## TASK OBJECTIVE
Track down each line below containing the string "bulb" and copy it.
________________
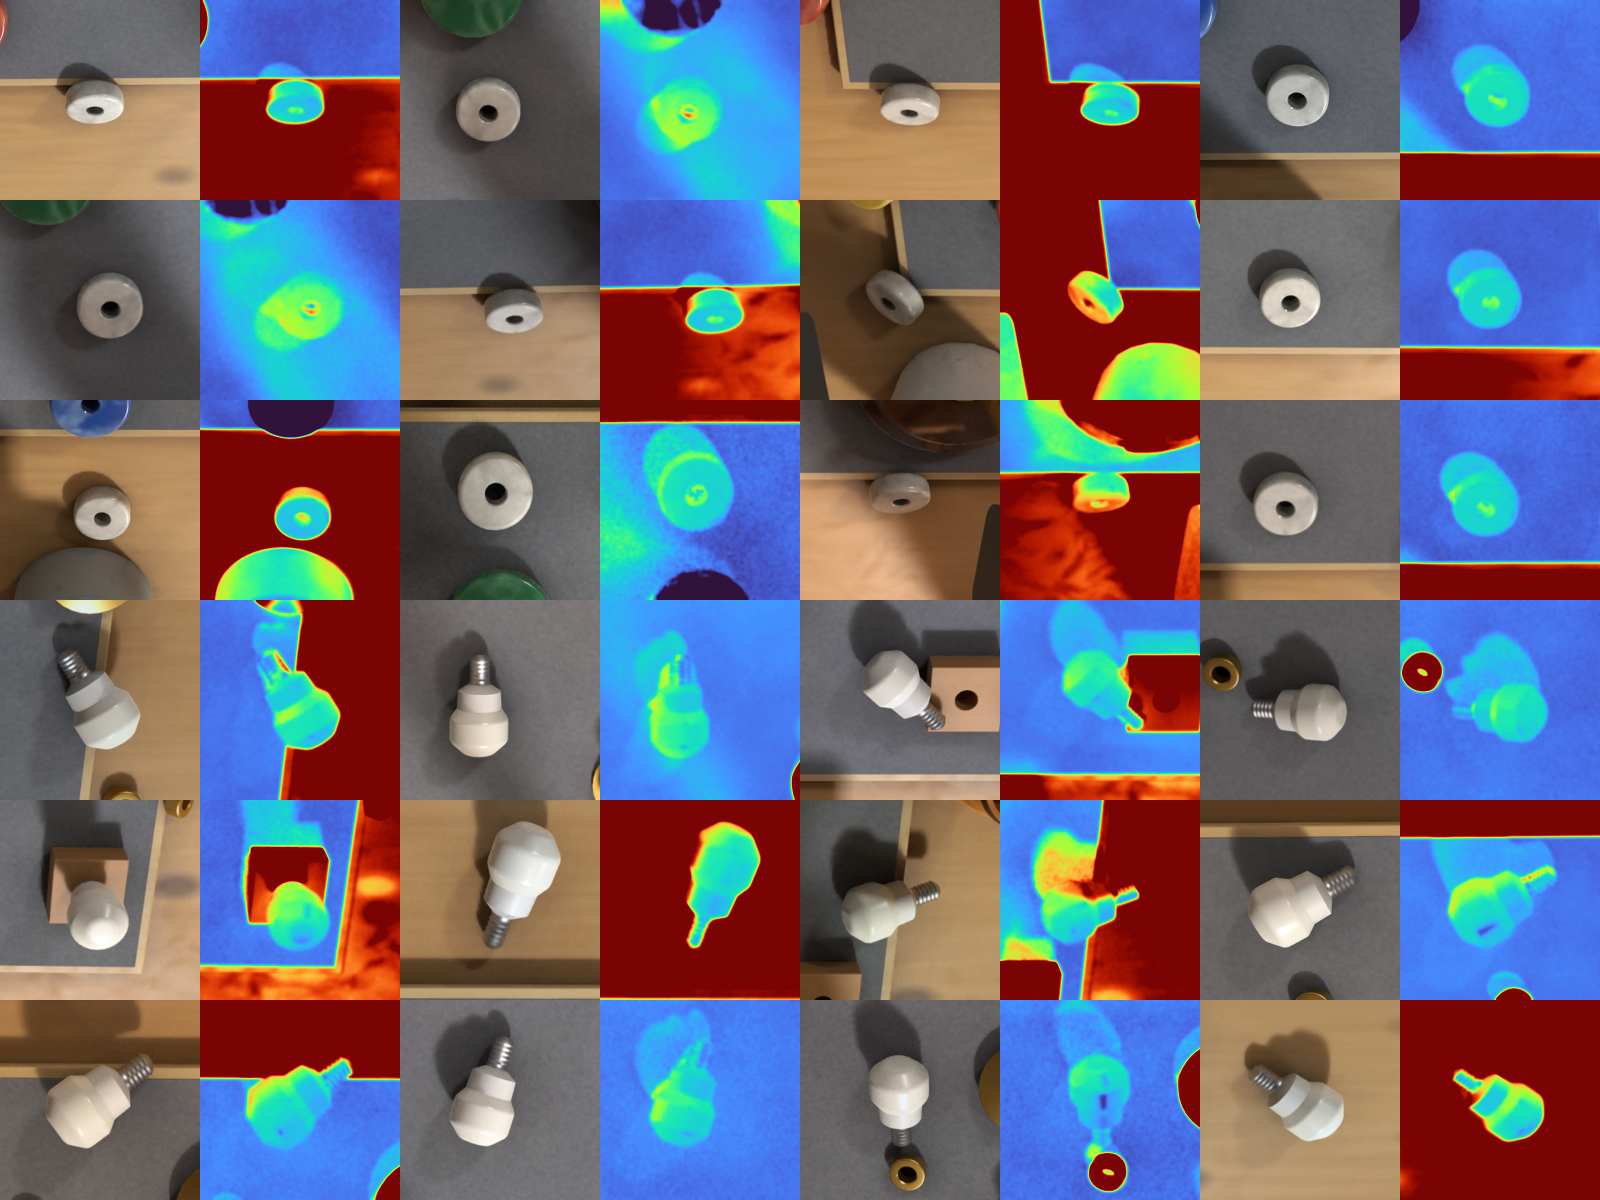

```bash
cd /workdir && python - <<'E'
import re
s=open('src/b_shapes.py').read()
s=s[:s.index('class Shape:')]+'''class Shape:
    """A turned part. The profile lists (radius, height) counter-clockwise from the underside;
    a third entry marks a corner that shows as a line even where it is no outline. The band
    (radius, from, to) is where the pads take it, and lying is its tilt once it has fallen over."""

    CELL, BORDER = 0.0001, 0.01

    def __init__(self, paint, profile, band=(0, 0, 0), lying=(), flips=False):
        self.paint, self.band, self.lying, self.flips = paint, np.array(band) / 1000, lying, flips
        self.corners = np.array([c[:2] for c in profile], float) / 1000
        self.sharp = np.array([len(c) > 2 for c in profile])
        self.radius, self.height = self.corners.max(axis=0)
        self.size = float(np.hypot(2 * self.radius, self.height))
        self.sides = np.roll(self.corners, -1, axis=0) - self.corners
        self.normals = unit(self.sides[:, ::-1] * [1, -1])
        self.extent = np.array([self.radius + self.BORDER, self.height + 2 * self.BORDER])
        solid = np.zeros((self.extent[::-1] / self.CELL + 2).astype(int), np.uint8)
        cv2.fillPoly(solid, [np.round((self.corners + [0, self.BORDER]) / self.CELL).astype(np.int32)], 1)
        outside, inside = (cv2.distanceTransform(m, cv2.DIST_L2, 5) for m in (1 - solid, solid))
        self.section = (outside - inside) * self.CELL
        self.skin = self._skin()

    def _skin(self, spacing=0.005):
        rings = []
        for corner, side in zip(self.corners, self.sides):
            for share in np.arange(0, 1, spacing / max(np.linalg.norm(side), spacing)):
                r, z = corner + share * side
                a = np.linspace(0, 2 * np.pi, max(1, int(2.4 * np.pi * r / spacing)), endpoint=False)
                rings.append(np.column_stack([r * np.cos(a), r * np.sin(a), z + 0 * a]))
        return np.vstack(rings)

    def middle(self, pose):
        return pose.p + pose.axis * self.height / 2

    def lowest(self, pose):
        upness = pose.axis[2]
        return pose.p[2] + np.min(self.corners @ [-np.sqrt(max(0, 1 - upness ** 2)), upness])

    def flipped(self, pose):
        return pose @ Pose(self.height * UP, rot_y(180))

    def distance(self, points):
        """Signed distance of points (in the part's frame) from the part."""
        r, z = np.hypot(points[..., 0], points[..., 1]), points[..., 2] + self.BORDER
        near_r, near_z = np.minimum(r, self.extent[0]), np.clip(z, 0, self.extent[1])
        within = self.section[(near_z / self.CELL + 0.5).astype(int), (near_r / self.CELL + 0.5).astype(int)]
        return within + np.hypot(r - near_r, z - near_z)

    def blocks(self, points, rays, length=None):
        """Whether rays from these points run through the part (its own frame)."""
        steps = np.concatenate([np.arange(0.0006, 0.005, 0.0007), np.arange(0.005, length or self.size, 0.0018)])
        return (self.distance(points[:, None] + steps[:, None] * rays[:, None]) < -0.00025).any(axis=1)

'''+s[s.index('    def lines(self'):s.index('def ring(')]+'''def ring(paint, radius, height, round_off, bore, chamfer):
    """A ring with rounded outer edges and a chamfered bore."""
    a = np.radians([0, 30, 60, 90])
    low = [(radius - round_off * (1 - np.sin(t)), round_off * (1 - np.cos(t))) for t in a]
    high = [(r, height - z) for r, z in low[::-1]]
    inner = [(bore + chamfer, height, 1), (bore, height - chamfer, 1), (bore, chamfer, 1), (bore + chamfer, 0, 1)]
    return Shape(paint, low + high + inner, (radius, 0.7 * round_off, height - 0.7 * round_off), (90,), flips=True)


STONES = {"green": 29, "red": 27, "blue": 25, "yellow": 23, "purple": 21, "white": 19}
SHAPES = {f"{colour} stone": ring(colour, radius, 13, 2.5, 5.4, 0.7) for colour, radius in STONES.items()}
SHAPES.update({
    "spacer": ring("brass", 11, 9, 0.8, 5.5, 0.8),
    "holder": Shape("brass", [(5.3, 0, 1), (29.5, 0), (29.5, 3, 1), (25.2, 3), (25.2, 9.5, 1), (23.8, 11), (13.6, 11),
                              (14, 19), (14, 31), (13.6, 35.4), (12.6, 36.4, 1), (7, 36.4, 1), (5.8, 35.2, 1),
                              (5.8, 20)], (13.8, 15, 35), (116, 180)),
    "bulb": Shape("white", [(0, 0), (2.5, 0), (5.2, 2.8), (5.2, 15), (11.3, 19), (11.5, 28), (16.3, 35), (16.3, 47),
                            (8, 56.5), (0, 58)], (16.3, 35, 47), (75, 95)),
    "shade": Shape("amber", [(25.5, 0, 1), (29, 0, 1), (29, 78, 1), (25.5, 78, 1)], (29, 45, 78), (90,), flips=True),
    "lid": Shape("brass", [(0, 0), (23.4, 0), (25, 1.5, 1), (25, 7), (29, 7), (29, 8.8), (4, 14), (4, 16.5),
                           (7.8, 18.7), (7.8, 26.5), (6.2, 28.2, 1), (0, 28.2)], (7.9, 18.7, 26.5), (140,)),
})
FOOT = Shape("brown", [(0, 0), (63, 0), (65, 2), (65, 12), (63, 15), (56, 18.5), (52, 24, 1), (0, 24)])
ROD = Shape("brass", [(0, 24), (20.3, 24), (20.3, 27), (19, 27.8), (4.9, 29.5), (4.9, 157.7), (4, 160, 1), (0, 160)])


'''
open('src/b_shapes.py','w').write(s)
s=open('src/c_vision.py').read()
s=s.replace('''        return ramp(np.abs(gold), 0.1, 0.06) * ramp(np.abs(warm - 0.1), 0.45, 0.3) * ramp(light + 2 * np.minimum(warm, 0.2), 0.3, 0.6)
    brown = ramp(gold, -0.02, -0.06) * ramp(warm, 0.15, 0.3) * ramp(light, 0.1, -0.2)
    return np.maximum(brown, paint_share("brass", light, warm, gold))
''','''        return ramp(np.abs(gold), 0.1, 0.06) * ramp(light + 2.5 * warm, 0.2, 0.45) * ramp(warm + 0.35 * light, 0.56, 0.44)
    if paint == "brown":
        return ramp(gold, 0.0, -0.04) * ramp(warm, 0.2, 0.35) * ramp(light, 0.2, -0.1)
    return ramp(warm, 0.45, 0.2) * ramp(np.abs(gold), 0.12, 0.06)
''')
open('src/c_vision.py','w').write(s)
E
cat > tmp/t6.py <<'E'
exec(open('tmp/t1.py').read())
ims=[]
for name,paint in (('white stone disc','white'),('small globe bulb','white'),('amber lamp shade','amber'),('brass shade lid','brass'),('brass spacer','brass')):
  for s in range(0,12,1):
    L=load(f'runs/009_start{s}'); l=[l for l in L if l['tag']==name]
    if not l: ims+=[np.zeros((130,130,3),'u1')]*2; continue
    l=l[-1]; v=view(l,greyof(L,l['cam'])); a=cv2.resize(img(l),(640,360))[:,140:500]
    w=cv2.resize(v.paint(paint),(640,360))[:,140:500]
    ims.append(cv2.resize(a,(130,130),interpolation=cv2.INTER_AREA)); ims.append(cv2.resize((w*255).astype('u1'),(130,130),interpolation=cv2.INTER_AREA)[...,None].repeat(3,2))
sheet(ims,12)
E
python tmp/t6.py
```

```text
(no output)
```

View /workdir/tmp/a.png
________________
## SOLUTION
    "bulb": Shape("white", [(0, 0), (2.5, 0), (5.2, 2.8), (5.2, 15), (11.3, 19), (11.5, 28), (16.3, 35), (16.3, 47),
for name,paint in (('white stone disc','white'),('small globe bulb','white'),('amber lamp shade','amber'),('brass shade lid','brass'),('brass spacer','brass')):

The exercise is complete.